Печальнее всего думать о том, что Земляника помнит меня прежним и надеется на проявление чувств, которые из меня ушли. Я бы очень много отдал за возможность сообщить ей о произошедших со мною переменах, чтобы не находиться в положении обманщика, но - увы!- даже если представить, что я оказываюсь в Москве, то с целью получить нужные мне сведения я буду вынужден продолжать убеждать её в том, что у нас всё идёт по-прежнему. Выходит, что даже там, где я просто обязан проявить честность, я обречён на неправду…

Настроение делается препоганым, поэтому отправляюсь спать.

11/X-1941

Моя жизнь “почётного арестанта” в офицерской гостинице продолжает понемногу налаживаться. Завтракал с немцами в буфете. Отношение ко мне всё ещё сдержанное, но доброжелательное. Еда была царской - варёные яйца, жареный бекон и даже натуральный кофе, которого я не пил с середины лета.
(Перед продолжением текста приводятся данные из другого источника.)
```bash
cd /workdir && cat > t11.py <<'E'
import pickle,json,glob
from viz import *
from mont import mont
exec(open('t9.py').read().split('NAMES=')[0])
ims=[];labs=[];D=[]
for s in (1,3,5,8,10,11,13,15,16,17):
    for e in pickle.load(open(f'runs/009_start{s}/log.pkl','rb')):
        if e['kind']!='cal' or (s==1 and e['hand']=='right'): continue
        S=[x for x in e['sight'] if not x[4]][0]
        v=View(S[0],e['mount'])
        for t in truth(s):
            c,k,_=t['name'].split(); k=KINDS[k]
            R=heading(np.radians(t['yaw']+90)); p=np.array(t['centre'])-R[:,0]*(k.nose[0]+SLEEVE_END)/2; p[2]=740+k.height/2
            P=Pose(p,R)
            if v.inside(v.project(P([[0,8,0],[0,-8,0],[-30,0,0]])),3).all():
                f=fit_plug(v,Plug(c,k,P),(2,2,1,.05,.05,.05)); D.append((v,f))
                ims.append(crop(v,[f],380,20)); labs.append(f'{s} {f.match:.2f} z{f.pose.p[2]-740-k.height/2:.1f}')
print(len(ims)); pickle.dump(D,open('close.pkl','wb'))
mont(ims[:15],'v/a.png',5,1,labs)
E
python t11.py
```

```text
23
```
После объявления войны кофе исчез из московских гастрономов значительно раньше, чем были введены продуктовые карточки. Правда, его продолжали подавать в театральных буфетах и некоторых кафе, и мы с Земляникой специально собирались в августе побаловаться свежесваренным кофе в коктейль-баре на Тверской - однако из-за постоянных авралов в наркомате я так туда и не собрался…

Очень плохо, что здесь совершенно нечего читать. Имевшиеся в гостиничном “красном уголке” книги и газеты новые жильцы выбросили - а напрасно, ведь кроме пропагандистской литературы там были Роллан и Драйзер. Чтобы не умереть от безделья, буду упражняться в философствованиях и самокопании.